In the United Kingdom, the Bognor Regis Electronic Development Corporation of Sussex conducted a similar experiment. The Corporation found that their secretaries were much too busy to care for their plants, and, following the death of several of the plants through lack of water, they attached some electrodes to the plant. They reportedly discovered that the plants emitted sounds that came out through loudspeakers as mournful cries when they were in need of watering.
[edit] Support and skepticism
Backster and Bose are not entirely alone among scientists in their view. Among the supporters of the theory are Robert B. Stone, Ph.D., a member of Mensa, and the author of The Secret Life of Your Cells, and the renowned botanist, Luther Burbank, who, in his book Training of the Human Plant, wrote that plants cannot understand the spoken word, but that they may be capable of telepathically understanding the meaning of speech. These claims have been viewed with extreme skepticism.[3] Many people hold the belief that talking to their plants and showering them with attention will make them grow more speedily.

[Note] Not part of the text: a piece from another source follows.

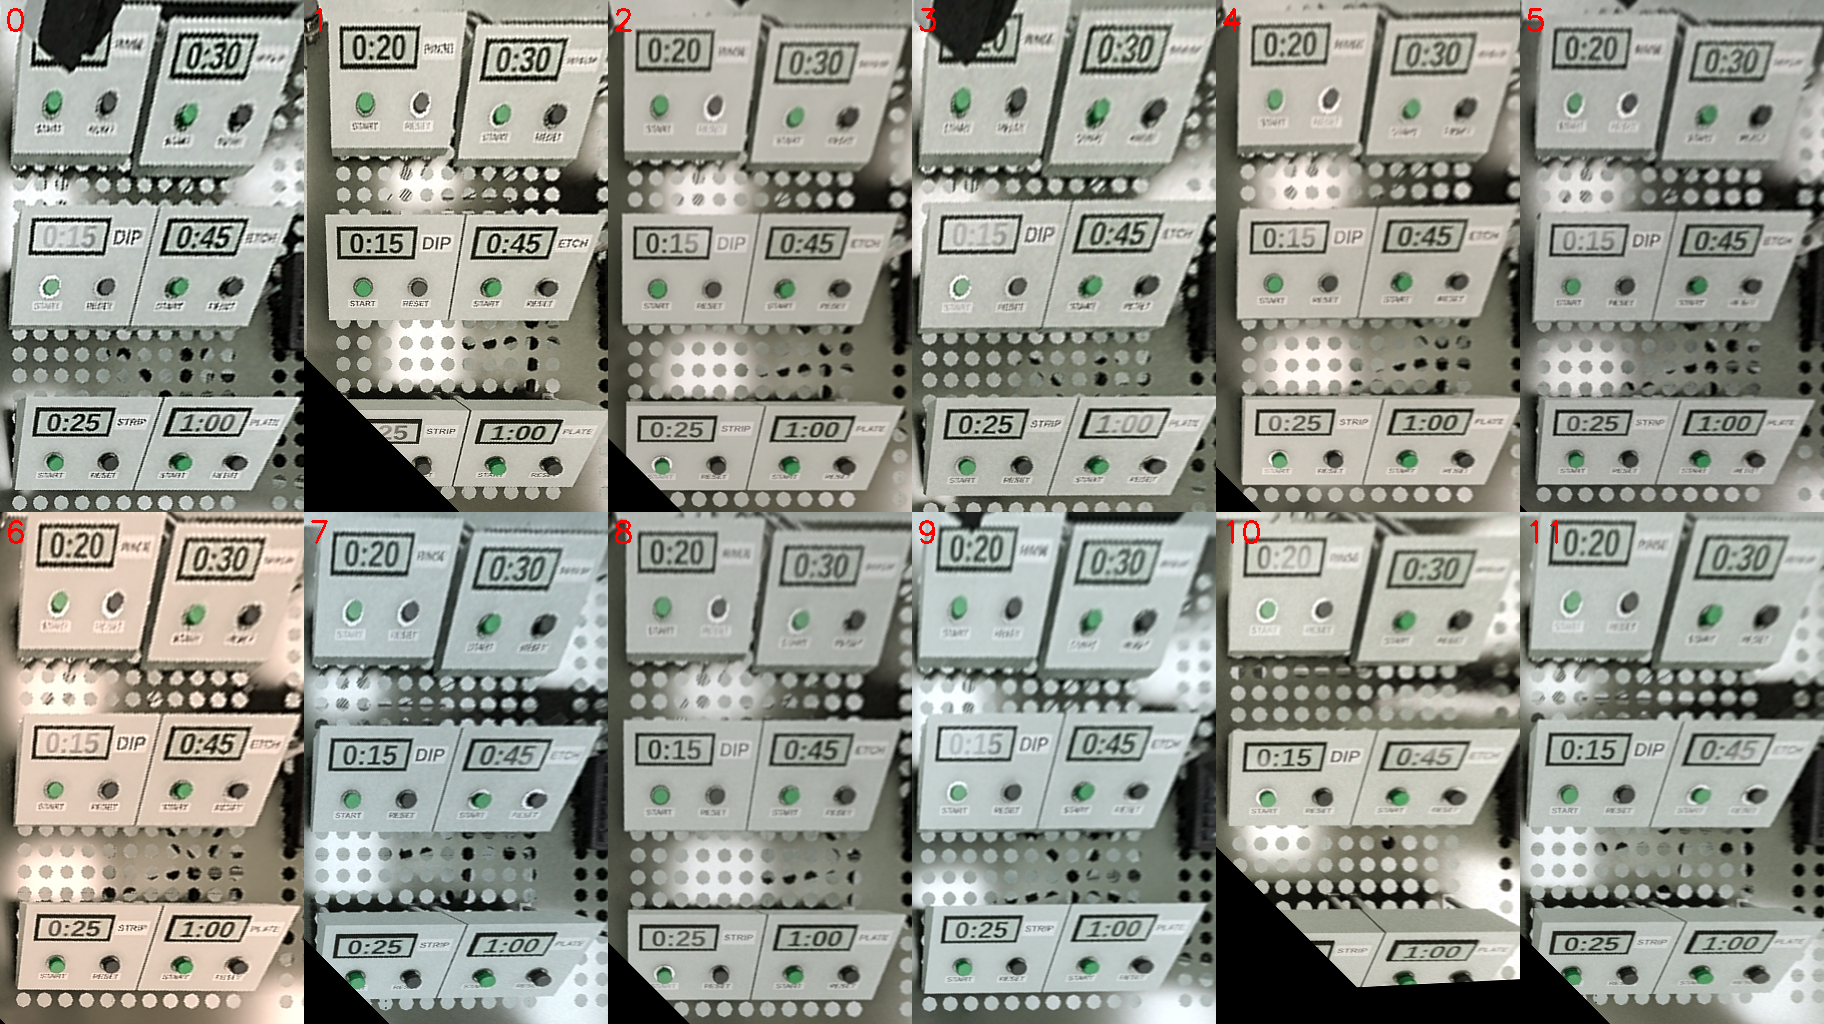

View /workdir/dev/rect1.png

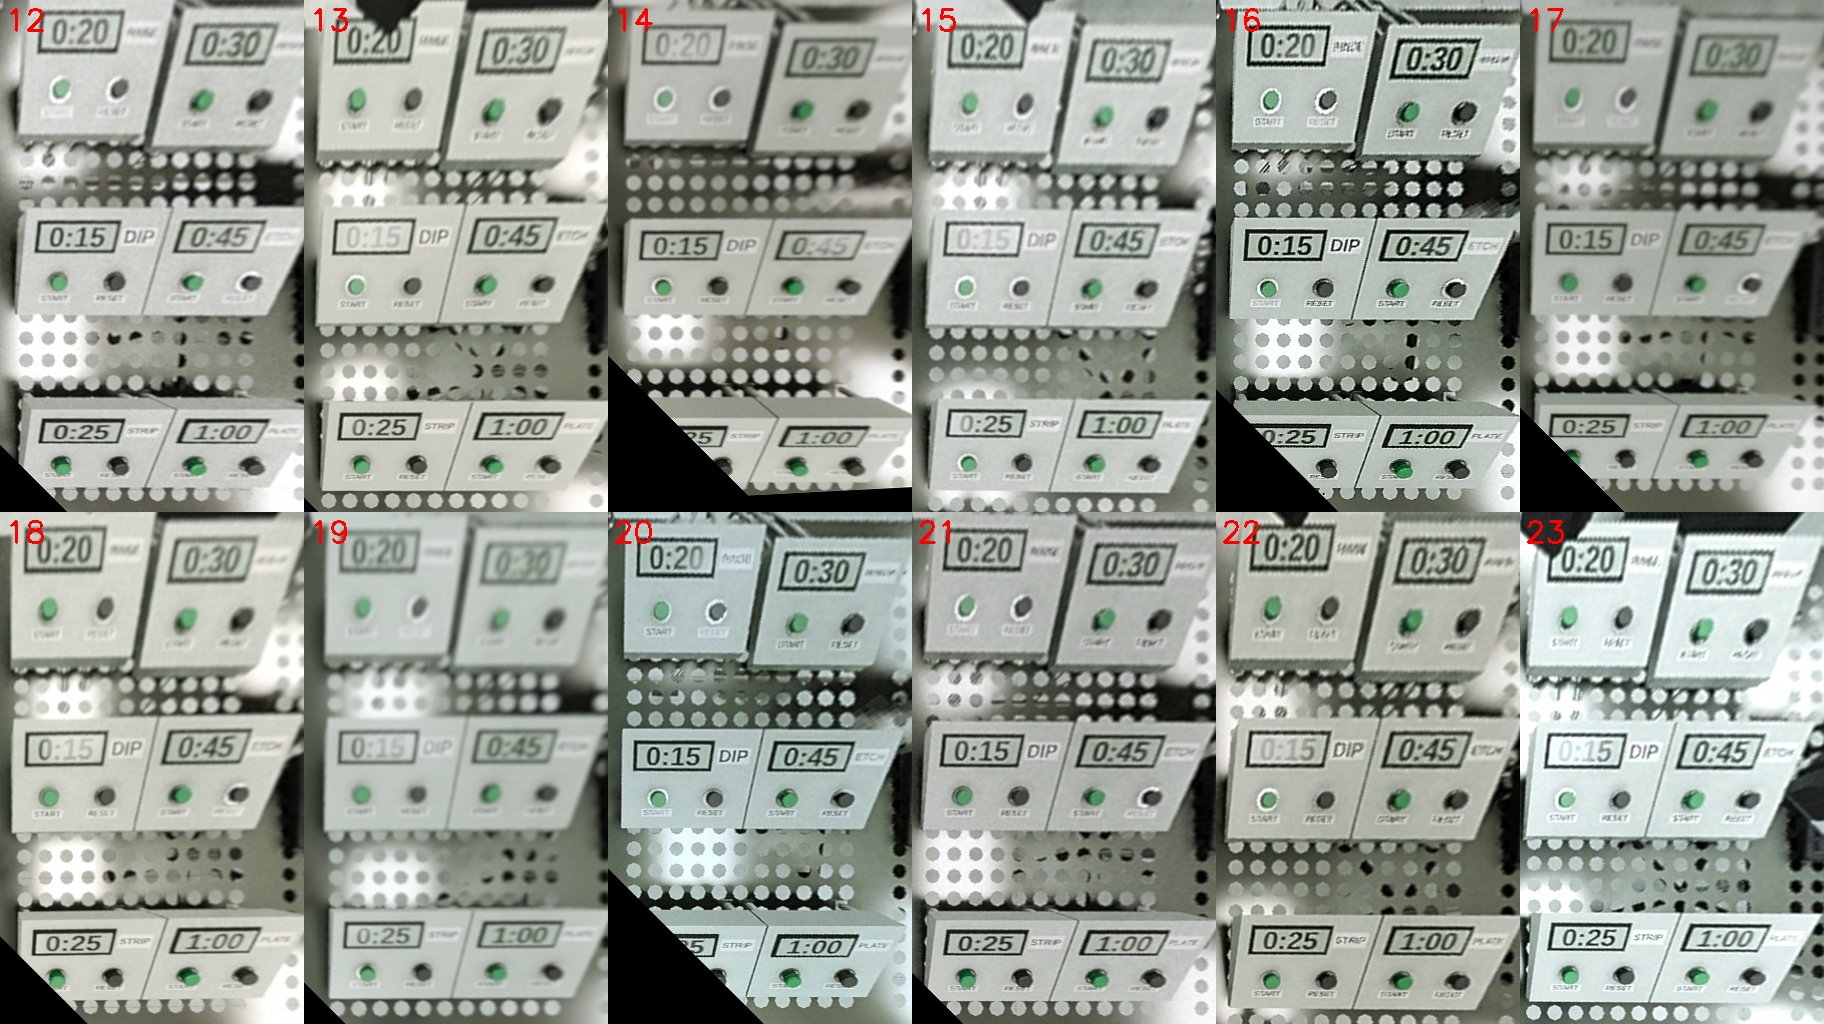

In the scientific community as a whole, the biocommunication notion has been subjected to much criticism, and is largely regarded as a pseudoscience. Overall, there is little concrete, universally verified evidence suggesting that there is any truth to the theory, and it is therefore apt to receive a great deal of contempt among scientific circles, often disdainfully called 'the Backster Effect'. Skeptics typically criticize the fact that many experiments into 'plant perception' are not taken in controlled conditions and that therefore their results are not verifiable evidence of its existence. Many skeptics of the theory also state that, since plants lack nervous or sensory systems, they are not capable having feelings, or perceiving human emotions or intentions, which, they say, would require a complex nervous system. [4]
Though not supporting or dismissing the theory, English author Roald Dahl wrote a short story entitled 'The Sound Machine' dealing with the theory, in which the protaganist developes a machine that enables him to hear the sound of plants, especially when they are under pain. With the machine he hears the scream of grass being cut, and the moan of a tree when he strikes it with an axe.
"Tomatoes have feelings too" is an infamous graffiti on the wall of the former Carlton and United Breweries building in Victoria Parade, East Melbourne, Victoria, Australia. The graffiti, in red paint, appeared in the 1970's and was a Melbourne cultural icon.[citation needed]
Well what do ya think,I heard about this yrs ago and come on plants are living things they `feel`,so the question is what do the vegetarian`s feel about this?
Also,lol when I drink water does it scream while its going down my throat.